Public Health Data
Computational modeling and simulations depend on empirical data for model parameterization and testing. The Vaccine Modeling Initiative is committed to advancing access and use of public health data for modeling and policy making. As part of the VMI, Project Tycho™ aims to change the paradigm of data sharing and use in public health in the US and globally. As separate effort, we are applying innovative incentive based network models to create computer representations of public health data reporting systems for a better understanding of bottlenecks and data quality. Project Tycho™ has four main focus areas of activity to accelerate the availability and use of public health data.
1. Acquisition of new data
We completed the digitization of all US weekly nationally notifiable disease surveillance reports published from 1888 to the present and aim to continuously include additional public health data from around the world.
2. Data infrastucture
We are conducting active research on new algorithms to digitize, standardize, integrate, and store public health data efficiently using combinations of automated processes and manual verification. Rigorous quality control systems will be essential to maintain the highest quality standards.

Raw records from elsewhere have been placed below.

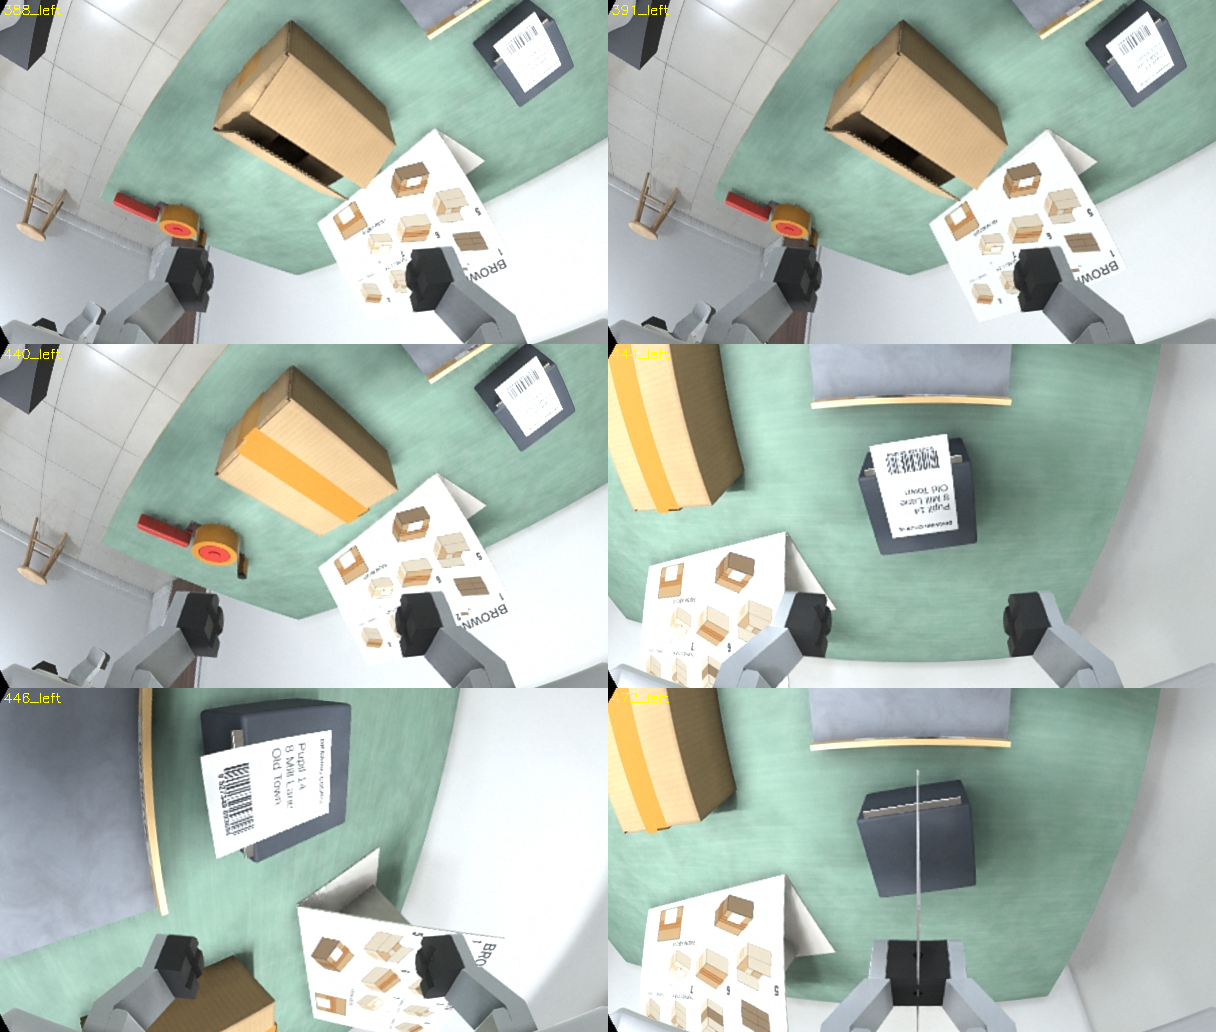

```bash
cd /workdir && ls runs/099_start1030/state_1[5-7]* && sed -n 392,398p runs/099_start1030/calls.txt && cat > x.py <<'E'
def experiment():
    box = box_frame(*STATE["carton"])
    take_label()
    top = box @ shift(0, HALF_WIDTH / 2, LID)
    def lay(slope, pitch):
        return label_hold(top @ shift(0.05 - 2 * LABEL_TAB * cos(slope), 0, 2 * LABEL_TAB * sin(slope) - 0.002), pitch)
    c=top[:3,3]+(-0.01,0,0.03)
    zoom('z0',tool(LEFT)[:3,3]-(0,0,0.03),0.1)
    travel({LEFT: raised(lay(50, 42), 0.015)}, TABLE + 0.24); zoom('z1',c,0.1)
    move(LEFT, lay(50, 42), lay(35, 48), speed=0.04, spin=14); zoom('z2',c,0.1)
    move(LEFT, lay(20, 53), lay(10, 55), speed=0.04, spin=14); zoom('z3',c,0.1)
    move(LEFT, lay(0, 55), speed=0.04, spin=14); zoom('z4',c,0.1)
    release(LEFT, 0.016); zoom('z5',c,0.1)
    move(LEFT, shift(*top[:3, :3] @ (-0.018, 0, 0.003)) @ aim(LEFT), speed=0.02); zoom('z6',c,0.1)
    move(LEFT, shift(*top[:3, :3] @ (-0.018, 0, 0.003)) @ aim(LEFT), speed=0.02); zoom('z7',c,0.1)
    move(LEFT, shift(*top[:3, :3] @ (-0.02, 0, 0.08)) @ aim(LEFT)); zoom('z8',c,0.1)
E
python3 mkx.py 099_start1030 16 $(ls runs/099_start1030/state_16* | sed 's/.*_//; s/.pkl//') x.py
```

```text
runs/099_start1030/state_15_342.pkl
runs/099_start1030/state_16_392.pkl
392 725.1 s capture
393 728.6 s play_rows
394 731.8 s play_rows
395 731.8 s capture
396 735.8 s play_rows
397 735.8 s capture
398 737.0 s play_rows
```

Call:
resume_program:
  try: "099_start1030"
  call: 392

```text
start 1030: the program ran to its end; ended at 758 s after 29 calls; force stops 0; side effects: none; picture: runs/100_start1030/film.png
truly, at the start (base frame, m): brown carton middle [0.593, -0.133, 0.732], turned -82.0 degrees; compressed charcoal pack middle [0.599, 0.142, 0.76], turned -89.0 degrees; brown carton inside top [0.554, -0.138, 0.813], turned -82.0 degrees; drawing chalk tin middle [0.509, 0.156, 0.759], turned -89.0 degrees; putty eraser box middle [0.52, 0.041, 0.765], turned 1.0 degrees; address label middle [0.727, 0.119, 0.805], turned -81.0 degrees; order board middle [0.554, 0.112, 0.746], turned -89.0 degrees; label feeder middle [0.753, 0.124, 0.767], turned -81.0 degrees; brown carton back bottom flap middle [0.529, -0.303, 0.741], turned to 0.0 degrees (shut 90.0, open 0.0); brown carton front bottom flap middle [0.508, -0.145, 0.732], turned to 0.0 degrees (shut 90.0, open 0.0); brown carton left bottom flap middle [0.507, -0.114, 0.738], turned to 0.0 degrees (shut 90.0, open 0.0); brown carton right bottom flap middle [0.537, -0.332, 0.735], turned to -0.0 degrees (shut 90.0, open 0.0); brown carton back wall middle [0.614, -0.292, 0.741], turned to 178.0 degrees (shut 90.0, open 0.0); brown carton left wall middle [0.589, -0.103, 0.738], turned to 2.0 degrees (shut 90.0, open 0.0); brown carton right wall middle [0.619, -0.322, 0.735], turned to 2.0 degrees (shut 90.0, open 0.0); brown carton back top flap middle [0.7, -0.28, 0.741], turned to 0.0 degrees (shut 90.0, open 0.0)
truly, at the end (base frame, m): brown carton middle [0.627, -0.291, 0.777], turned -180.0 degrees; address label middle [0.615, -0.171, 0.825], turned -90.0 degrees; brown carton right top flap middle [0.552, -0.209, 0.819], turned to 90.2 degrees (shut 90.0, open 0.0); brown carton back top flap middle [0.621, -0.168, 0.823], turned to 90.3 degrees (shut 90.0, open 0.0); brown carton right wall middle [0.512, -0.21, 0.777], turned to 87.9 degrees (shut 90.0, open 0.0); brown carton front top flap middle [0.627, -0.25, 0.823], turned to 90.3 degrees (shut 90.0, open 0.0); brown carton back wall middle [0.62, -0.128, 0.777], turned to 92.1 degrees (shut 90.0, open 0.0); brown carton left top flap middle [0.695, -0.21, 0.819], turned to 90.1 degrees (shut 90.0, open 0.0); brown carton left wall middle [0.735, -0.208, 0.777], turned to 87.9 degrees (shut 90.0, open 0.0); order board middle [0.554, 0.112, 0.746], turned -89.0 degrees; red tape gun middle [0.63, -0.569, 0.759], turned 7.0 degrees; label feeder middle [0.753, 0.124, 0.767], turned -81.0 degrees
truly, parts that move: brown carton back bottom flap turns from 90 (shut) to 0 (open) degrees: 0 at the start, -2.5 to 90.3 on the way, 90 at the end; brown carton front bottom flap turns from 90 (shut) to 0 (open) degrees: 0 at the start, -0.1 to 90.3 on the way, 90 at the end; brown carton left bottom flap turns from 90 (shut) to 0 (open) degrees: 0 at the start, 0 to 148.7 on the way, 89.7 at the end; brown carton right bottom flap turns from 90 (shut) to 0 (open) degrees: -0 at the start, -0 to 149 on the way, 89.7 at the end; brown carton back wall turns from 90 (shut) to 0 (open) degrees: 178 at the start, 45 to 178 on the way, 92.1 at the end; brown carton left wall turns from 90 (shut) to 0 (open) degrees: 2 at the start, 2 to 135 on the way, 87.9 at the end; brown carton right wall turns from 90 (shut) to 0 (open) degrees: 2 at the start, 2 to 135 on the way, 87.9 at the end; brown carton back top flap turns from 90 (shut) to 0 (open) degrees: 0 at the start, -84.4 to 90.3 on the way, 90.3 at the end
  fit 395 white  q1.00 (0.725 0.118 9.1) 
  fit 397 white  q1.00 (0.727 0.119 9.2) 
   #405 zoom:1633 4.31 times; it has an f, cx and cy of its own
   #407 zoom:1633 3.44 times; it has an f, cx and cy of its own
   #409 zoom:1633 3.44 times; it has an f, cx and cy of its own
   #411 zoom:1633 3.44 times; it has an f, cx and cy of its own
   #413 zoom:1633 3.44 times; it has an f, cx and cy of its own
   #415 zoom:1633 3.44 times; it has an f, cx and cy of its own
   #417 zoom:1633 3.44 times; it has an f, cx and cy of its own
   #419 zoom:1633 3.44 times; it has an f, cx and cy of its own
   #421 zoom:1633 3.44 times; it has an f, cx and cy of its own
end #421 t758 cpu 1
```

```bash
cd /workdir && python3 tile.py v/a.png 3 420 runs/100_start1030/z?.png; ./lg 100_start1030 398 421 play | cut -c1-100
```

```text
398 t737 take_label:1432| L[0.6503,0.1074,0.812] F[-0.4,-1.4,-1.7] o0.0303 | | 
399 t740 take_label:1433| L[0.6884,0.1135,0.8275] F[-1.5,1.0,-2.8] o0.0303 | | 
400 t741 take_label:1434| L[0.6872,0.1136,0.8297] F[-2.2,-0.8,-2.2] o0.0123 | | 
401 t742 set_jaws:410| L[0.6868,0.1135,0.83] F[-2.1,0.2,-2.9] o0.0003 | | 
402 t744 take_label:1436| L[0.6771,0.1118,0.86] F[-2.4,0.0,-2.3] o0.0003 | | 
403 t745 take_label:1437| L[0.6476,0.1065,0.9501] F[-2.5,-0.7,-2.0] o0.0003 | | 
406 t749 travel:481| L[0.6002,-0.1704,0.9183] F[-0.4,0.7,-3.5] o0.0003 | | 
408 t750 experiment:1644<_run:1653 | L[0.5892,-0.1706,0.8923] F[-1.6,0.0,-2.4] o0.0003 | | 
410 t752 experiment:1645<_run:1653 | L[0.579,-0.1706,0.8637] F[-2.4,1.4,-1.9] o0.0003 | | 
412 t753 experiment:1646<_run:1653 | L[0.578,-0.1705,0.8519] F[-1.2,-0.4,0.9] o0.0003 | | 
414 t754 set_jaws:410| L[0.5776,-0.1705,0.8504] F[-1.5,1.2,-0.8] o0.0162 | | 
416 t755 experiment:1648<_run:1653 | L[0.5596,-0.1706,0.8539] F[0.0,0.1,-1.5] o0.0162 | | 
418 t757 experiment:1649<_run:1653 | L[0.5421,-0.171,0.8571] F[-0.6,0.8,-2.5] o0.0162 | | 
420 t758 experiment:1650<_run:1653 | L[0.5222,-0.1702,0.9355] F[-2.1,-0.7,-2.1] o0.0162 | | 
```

We are collaborating with international partners from a large variety of scientific disciplines to create innovative analytical approaches to add value to public health data.
Above right: History of US disease surveillance. Each concentric circle represents a decade, starting with 1888 in the center. The type of disease reports changed over time as indicated by different colors: red represents reports of death, and other colors represent case reports for a number of disease subcategories: black: 1, green: 2, blue: 3, and orange: >3.
Many barriers have been identified that currently limit the availability of public health data for research and policy. Project Tycho™ is actively engaged in advocacy for better data availability. Recently, we conducted a literature review to compile all evidence on real and potential barriers to data sharing in public health (submitted).
Public health data reporting systems often experience challenges in timeliness and completeness of reporting. For example the Global Polio Eradication Initiative greatly depends on accurate detection and reporting of suspected polio cases. In a collaboration between the University of Pittsburgh and Carnegie Mellon University, we use incentive based network models to create a computer representation of data reporting systems in public health to identify bottlenecks and data quality constraints. With these models, we aim to develop tools for the assessment of reporting systems and to better understand incentives that enable accurate reporting and high data quality.